Particularly, since coupling of the rail coupling is effected by coupling the first male coupling member and the first female coupling member, errors in the assembly may be reduced. As described above, errors such as faults and/or discontinuities may increase loadings on, and/or rates of wear of, a trolley and/or rail. These errors may adversely affect rail integrity, trolley reliability and/or user safety, for example. Faults, such as cracks, lack of welding penetration, slag lines or undercut, may compromise structural integrity of the rail. Discontinuities, such as steps or gaps between the adjacent lengths, may increase loading and/or vibration and hence wear and/or fatigue. The assembly of the rail may be performed in situ (i.e. at height), since obstructions such as pre-existing structures or trees may prevent assembly of the rail on the ground before subsequent lifting to the height, complicating assembly. Hence, errors may be more prevalent and/or exacerbated for conventional in situ assembly. In contrast, by coupling the first male coupling member and the first female coupling member, such faults are avoided and/or eliminated since convention joining by welding mat not be required while discontinuities may be controlled, for example to within predetermined tolerances. In this way, rail integrity, trolley reliability and/or user safety may be improved.

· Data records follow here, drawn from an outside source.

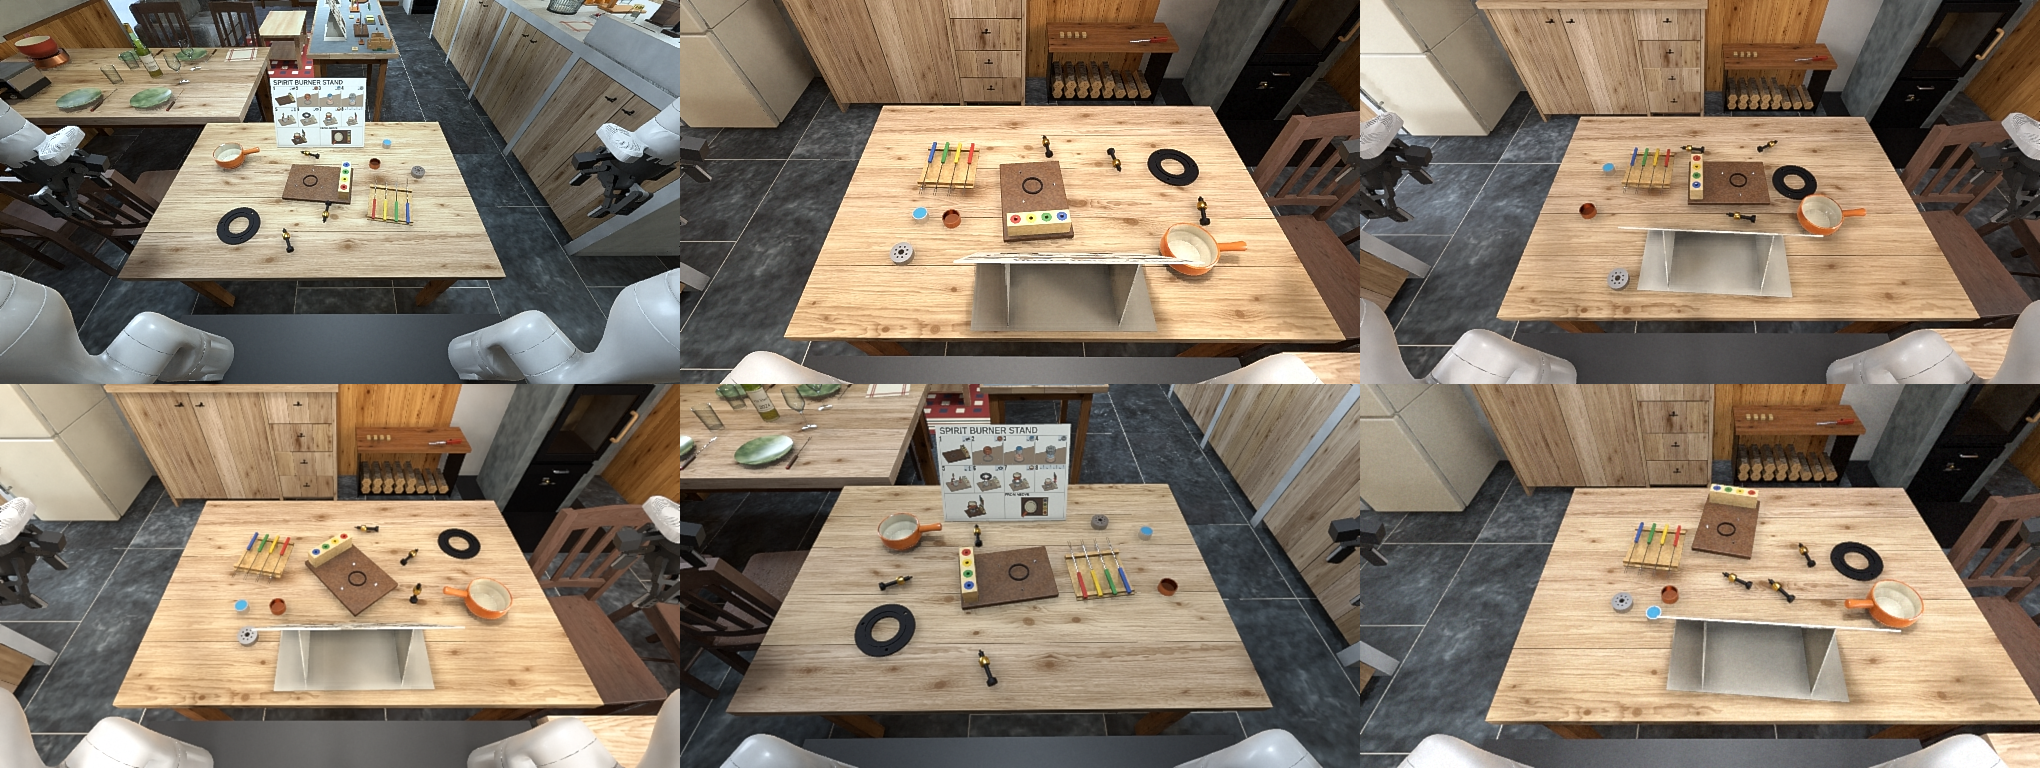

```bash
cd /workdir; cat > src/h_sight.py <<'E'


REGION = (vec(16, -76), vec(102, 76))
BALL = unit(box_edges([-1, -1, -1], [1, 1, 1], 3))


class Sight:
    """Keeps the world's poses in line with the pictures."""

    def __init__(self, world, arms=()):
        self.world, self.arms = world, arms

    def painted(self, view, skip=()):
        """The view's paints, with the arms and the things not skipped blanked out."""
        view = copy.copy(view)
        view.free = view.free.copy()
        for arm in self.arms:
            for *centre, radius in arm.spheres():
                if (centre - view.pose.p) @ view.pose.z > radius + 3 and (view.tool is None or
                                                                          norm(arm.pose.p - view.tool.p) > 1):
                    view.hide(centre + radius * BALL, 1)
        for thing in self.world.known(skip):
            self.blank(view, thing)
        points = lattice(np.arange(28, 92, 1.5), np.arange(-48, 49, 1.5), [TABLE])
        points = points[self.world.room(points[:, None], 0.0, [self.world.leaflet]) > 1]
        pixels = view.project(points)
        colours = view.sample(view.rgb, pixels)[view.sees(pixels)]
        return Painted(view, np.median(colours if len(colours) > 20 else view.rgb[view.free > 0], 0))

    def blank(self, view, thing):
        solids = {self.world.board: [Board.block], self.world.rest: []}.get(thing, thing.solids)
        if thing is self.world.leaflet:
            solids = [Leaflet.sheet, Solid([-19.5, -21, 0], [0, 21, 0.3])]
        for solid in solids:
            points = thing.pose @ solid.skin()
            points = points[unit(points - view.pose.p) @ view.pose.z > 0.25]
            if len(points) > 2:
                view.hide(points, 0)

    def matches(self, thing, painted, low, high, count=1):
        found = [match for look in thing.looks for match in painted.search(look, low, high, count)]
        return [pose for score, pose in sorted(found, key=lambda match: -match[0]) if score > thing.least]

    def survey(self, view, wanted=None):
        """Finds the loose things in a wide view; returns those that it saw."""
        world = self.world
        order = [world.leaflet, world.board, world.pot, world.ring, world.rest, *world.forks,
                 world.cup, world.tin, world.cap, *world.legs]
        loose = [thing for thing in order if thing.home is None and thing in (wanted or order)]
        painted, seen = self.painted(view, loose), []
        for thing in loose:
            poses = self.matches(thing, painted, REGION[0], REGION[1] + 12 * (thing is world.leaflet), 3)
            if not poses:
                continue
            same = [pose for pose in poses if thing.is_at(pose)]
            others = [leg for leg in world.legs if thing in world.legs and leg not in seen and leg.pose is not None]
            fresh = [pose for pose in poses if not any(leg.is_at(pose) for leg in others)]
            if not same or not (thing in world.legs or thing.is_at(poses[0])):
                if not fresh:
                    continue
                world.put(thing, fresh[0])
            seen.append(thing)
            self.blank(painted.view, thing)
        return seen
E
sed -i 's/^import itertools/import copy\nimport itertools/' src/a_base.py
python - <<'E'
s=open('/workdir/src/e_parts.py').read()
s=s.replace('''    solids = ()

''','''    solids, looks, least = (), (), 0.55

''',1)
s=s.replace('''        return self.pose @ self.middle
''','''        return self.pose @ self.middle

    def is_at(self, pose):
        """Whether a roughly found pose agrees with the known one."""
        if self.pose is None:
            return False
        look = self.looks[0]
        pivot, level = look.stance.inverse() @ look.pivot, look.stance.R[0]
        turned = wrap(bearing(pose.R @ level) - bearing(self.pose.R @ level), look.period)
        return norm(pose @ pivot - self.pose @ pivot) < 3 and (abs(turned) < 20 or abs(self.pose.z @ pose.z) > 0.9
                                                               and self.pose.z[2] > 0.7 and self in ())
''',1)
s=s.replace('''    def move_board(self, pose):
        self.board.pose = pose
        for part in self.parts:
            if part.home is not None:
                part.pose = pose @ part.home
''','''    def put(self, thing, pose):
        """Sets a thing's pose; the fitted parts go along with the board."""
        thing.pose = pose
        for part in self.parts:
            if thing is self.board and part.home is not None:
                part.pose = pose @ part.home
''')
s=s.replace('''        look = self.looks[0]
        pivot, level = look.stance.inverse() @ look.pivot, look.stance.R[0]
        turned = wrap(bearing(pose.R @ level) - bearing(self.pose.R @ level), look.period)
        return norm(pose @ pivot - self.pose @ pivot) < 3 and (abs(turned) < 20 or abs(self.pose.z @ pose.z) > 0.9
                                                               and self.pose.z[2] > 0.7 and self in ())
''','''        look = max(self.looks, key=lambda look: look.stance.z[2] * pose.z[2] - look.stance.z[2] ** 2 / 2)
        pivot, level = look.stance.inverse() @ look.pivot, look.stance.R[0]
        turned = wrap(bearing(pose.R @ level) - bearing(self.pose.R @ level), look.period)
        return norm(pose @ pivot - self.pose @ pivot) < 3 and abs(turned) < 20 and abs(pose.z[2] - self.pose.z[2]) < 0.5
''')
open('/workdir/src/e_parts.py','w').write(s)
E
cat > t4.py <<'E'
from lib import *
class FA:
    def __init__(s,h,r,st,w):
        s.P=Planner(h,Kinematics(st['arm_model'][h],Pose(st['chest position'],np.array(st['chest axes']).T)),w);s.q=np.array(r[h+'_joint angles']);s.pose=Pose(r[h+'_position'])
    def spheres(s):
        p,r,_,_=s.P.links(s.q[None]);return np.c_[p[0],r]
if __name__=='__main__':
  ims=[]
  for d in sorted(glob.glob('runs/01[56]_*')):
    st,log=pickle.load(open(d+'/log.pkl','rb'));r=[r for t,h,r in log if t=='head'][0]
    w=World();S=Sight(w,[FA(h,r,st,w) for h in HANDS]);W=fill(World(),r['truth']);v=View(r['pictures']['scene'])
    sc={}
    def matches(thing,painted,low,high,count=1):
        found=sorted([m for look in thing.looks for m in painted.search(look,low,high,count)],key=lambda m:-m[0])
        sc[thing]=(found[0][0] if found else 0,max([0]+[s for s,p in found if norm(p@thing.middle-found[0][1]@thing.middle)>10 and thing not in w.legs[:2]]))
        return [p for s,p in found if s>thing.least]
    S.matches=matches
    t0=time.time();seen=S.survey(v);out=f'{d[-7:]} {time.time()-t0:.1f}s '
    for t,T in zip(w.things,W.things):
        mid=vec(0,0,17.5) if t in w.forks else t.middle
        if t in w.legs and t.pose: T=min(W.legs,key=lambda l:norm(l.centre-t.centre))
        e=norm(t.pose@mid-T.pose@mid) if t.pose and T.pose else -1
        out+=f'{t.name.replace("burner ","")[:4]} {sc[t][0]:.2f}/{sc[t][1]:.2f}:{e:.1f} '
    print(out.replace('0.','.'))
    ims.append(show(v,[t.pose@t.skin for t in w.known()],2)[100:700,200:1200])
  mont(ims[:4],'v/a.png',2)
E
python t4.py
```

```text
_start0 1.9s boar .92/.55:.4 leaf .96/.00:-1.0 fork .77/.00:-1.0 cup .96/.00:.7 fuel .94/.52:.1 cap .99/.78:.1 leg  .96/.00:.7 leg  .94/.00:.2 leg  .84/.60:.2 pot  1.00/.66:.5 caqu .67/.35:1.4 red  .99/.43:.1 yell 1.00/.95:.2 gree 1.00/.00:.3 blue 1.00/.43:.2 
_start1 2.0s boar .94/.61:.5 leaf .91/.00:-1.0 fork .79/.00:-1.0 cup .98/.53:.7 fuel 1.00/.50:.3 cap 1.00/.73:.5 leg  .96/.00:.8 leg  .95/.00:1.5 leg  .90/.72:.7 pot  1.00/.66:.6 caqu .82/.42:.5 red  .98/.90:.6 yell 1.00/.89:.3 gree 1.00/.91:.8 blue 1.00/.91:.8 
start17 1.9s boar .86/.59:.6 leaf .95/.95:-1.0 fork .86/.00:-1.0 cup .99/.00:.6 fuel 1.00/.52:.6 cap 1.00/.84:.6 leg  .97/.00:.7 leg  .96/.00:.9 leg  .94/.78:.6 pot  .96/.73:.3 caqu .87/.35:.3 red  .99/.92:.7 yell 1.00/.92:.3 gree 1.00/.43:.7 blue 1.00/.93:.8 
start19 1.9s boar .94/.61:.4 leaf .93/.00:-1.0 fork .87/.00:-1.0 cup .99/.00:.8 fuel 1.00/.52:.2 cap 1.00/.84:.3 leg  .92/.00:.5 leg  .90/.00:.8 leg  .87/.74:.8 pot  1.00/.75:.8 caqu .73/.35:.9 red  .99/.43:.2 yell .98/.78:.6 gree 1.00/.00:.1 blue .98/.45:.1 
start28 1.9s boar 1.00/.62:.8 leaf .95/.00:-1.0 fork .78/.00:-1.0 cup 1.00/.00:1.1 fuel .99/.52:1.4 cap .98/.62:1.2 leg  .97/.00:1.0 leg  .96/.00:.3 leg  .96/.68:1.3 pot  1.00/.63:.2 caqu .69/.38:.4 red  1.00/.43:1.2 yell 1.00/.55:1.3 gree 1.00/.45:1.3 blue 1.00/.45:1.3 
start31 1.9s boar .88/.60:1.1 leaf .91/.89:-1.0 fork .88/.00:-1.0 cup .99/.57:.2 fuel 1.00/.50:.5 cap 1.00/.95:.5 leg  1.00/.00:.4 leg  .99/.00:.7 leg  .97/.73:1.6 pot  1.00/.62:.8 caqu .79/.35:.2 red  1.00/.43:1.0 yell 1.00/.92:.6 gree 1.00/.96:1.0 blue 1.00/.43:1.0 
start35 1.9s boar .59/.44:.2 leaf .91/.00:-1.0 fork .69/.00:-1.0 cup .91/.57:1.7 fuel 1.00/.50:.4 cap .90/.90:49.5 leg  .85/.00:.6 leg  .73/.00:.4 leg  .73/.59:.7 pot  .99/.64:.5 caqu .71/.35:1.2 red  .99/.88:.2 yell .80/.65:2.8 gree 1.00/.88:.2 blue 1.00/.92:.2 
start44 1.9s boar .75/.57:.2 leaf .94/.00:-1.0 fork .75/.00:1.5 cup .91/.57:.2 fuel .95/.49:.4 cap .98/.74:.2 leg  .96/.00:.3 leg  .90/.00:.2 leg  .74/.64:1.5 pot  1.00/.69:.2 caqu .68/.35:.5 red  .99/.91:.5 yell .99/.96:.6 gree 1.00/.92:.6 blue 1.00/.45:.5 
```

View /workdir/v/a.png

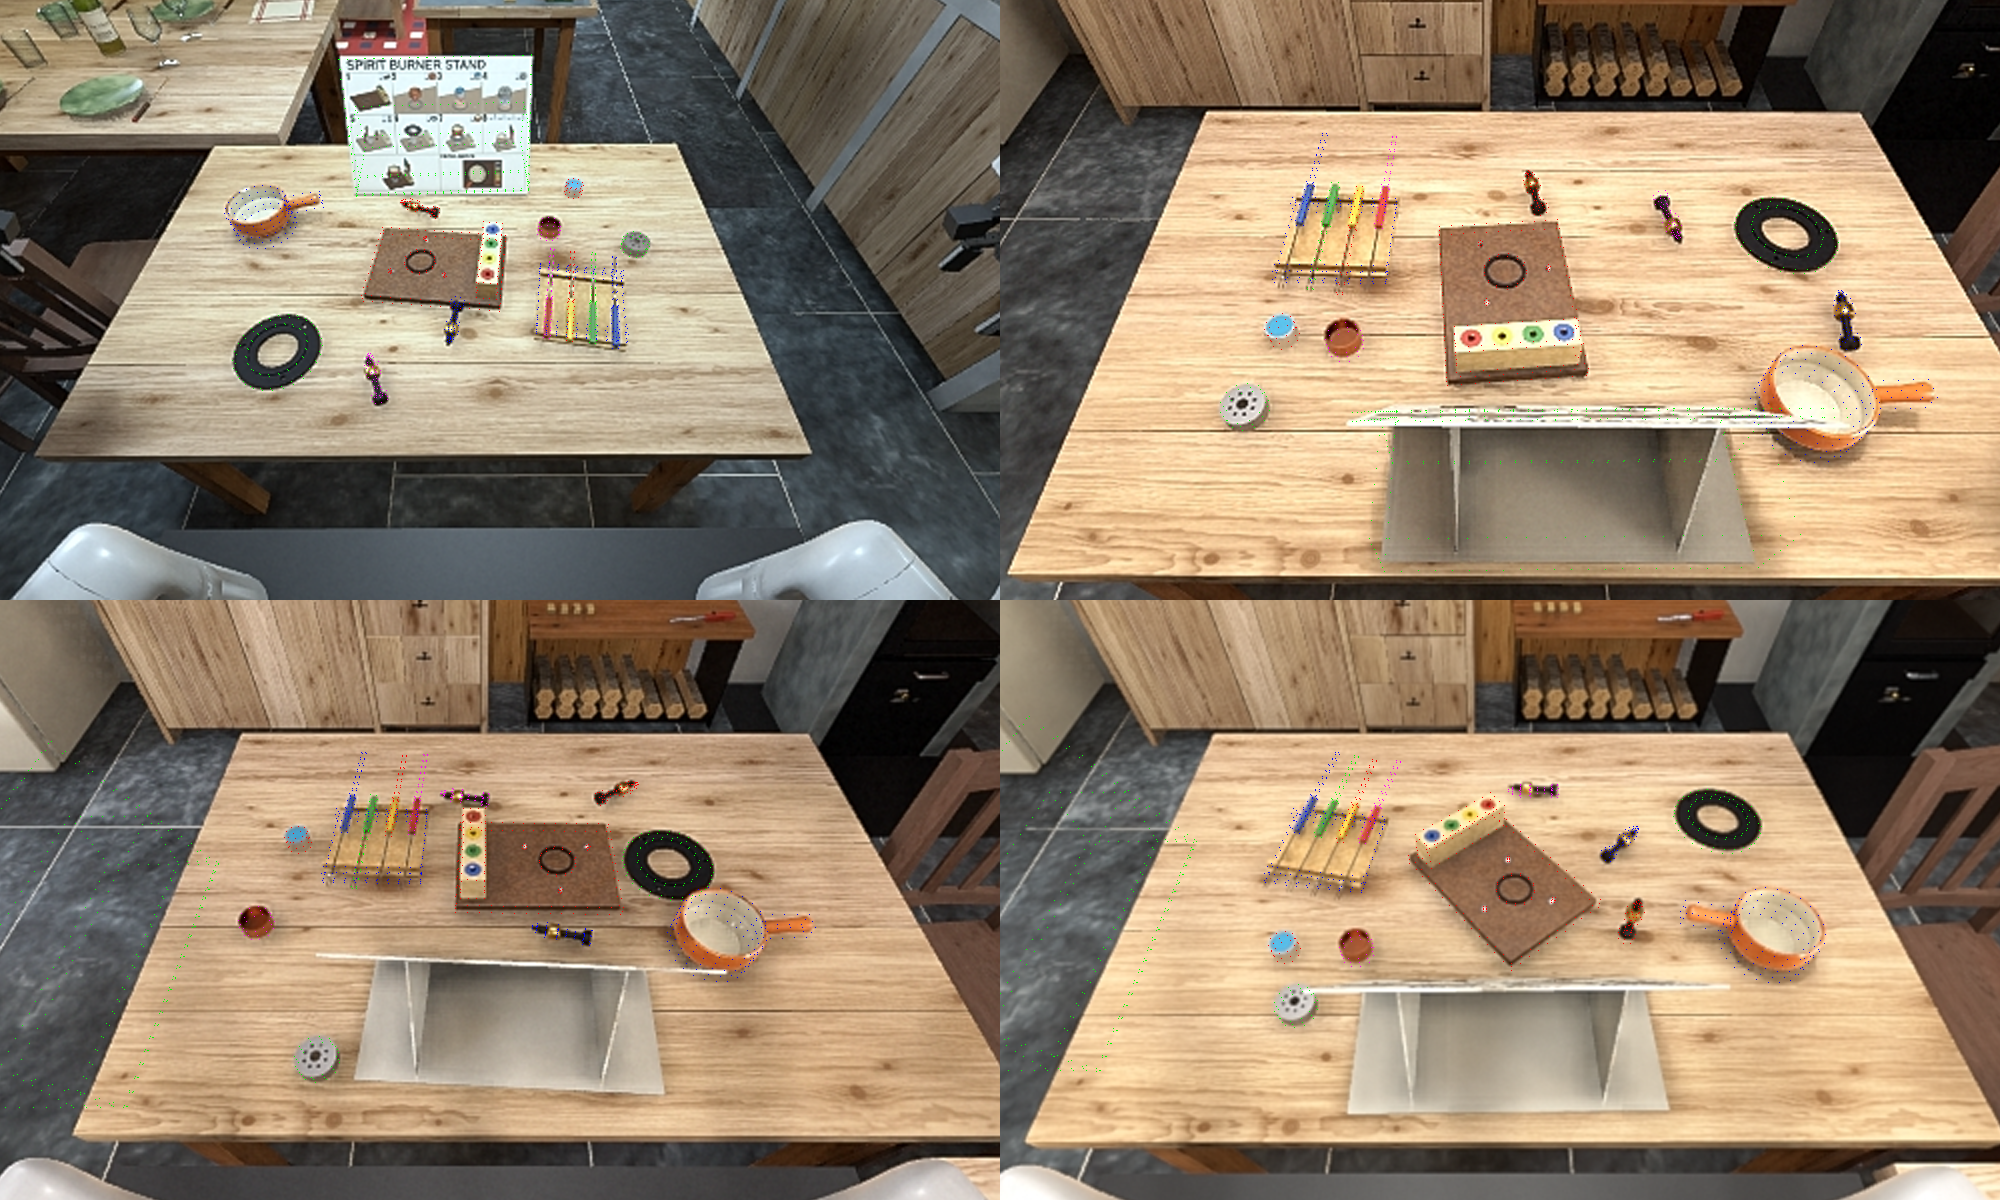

The releasable rail coupling is for releasably coupling a first rail providing a first portion of a running surface for a wheel and a second rail providing a second portion of the running surface.
It should be understood that the rail coupling is a releasable rail coupling, which may be coupled and uncoupled, for example repeatedly. That is, the first rail and the second rail may be mutually attached and subsequently detached using the rail coupling.
It should be understood that the rail coupling is for releasably coupling the first rail and the second rail. That is, the rail coupling forms a part of a rail assembly, provided by coupling the first rail and the second rail via the rail coupling, and hence contributes to a structural integrity of the rail assembly. In use, the rail assembly may be subject to forces, for example due a weight thereof, residual stresses therein, fixing thereof as described above, a trolley running thereon and/or a load, for example a user, suspended therefrom. That is, the rail coupling is for structurally, for example rigidly c.f. flexibly, and releasably coupling the first rail and the second rail. Particularly, the first male coupling member and the first female coupling member, arranged in the second configuration, effectively transfer the forces between the first rail and the second rail.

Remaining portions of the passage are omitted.